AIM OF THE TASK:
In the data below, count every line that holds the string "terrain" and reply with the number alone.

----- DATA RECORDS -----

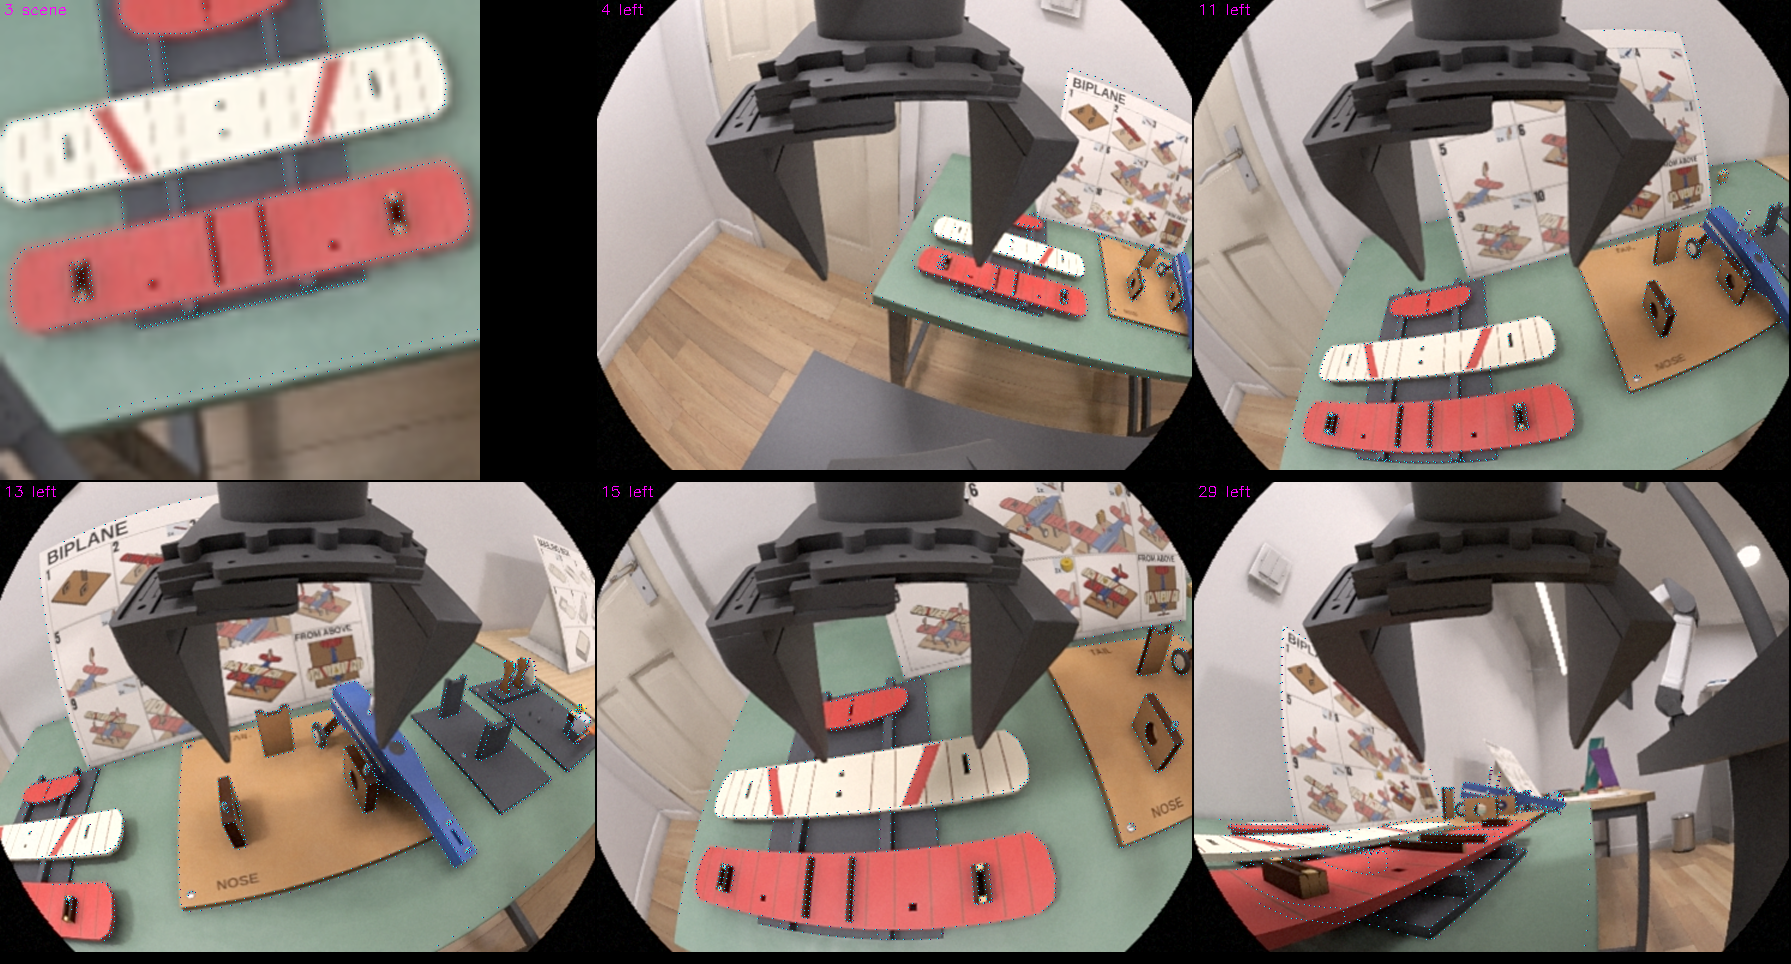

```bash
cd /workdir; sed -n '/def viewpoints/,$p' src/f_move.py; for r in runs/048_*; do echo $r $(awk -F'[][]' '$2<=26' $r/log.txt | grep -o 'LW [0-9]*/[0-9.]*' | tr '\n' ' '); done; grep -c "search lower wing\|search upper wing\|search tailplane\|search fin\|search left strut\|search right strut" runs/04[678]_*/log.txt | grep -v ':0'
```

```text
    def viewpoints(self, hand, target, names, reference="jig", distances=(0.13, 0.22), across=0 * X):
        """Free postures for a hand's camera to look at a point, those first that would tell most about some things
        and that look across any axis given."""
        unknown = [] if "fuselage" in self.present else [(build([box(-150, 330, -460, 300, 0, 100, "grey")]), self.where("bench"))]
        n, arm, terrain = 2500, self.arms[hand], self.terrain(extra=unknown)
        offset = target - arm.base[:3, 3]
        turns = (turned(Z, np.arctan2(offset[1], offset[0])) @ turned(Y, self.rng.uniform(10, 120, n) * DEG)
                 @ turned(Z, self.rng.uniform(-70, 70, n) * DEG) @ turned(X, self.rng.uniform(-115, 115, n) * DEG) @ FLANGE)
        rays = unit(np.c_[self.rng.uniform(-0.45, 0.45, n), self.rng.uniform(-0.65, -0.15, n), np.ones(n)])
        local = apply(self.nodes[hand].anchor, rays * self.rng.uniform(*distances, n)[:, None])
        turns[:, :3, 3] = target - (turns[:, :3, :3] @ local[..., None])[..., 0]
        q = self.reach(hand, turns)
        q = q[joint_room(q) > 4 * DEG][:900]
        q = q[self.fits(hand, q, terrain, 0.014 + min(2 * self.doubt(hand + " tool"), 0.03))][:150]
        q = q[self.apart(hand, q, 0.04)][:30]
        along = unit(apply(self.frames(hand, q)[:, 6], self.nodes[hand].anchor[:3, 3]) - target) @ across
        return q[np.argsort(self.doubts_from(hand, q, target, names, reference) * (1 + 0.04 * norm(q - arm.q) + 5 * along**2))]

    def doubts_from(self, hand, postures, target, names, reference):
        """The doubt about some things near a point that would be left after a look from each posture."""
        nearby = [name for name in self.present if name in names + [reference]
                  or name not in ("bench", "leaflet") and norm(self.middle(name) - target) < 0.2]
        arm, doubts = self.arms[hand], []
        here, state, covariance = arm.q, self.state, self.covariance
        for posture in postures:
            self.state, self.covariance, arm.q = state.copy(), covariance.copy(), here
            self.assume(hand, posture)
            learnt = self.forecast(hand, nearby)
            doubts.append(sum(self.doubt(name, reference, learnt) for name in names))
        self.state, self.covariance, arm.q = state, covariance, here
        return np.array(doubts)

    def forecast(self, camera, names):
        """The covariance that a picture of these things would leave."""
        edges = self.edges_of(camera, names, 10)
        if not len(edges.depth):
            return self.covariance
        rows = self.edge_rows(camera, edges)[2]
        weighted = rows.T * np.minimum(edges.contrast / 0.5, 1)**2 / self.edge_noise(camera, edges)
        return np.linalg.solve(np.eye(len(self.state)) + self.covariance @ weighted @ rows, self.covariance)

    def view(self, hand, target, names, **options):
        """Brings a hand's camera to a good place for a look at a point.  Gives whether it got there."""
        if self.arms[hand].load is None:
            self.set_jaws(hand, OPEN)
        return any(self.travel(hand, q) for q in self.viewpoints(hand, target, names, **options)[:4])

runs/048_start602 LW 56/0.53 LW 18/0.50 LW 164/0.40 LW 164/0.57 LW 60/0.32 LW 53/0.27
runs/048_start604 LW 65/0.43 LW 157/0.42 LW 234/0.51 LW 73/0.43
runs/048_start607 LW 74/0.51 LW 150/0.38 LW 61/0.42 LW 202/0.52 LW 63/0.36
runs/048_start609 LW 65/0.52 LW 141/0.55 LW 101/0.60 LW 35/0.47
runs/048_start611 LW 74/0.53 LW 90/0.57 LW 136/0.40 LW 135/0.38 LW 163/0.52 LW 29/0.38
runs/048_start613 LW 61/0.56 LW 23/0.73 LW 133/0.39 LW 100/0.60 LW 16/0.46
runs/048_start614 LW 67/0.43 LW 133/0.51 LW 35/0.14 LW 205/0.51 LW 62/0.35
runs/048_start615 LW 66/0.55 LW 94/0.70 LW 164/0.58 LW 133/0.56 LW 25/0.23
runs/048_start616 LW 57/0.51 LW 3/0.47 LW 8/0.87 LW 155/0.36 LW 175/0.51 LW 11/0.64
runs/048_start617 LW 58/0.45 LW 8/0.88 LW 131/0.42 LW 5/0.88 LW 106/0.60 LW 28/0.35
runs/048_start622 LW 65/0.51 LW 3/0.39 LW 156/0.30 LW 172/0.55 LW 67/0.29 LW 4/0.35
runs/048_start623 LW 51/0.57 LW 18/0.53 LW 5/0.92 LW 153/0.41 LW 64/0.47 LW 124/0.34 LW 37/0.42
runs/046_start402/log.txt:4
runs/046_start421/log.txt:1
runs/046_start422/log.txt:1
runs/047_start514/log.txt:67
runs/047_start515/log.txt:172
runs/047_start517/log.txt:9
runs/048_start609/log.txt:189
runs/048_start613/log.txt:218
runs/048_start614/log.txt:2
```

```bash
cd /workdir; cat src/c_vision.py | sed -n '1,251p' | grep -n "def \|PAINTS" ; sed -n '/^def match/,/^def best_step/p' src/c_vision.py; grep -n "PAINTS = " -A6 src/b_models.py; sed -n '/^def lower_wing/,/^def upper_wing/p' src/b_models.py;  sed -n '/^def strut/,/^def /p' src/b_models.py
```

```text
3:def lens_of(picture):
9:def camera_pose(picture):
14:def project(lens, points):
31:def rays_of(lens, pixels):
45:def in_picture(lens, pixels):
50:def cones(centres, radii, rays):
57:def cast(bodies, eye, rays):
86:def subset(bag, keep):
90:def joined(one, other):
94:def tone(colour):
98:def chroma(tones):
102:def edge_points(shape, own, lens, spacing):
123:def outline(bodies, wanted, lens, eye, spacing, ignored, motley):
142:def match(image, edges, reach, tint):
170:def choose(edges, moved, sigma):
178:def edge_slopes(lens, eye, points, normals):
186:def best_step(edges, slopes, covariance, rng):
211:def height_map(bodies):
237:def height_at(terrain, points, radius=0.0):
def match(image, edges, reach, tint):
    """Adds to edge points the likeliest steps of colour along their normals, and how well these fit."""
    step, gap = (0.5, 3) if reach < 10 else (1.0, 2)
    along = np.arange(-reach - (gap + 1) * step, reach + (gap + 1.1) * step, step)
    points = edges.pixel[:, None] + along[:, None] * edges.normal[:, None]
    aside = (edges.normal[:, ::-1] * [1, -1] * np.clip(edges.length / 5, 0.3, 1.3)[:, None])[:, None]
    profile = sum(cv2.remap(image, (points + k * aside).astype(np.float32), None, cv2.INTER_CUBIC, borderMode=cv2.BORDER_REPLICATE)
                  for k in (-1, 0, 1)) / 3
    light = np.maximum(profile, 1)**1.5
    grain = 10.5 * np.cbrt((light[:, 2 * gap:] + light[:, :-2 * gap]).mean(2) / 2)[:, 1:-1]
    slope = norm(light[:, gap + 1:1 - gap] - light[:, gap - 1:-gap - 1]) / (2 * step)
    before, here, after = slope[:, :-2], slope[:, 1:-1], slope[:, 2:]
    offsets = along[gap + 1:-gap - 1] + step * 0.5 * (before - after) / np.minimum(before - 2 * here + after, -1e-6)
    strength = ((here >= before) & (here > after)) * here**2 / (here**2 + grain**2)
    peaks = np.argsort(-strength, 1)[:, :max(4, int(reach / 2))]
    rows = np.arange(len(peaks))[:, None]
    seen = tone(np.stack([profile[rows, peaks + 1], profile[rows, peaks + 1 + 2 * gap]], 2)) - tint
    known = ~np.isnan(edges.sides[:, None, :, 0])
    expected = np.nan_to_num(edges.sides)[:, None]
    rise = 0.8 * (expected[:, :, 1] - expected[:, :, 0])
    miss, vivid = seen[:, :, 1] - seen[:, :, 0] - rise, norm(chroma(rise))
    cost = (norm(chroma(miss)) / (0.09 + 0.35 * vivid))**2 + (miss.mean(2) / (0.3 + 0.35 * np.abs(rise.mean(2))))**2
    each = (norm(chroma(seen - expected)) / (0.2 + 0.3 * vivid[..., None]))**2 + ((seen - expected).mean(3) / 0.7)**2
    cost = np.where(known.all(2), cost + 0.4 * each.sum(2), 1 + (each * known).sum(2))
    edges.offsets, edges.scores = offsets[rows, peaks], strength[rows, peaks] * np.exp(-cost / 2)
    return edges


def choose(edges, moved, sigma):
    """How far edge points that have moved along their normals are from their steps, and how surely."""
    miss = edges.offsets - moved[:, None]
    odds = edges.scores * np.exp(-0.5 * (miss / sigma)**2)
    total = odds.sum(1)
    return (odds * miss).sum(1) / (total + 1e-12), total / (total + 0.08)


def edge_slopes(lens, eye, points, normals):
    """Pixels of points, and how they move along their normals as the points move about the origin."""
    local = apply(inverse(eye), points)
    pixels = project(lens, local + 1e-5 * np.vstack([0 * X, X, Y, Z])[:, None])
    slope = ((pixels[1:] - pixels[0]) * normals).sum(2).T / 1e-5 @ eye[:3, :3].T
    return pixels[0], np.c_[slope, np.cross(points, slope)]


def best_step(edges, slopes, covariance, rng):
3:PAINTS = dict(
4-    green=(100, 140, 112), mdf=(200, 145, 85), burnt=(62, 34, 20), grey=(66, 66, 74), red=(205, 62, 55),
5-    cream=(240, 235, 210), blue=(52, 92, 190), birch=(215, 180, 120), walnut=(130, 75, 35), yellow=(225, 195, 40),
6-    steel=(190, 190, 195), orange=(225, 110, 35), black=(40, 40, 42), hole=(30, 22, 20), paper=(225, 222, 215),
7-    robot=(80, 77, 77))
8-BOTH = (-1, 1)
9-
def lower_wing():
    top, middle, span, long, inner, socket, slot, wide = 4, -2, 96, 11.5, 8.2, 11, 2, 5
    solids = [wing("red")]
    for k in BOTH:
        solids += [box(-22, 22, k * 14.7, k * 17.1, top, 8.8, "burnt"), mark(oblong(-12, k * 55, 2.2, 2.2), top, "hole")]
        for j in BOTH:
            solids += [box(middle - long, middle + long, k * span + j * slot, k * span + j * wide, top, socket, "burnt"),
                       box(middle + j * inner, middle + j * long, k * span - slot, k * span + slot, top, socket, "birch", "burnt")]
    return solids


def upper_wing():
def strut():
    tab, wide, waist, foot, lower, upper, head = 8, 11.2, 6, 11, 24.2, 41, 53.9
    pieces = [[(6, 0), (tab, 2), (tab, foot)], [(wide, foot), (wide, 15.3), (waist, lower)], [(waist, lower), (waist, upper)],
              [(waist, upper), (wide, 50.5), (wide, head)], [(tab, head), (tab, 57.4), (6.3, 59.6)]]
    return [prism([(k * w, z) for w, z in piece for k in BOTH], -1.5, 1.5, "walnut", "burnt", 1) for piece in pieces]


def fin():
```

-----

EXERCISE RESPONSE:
3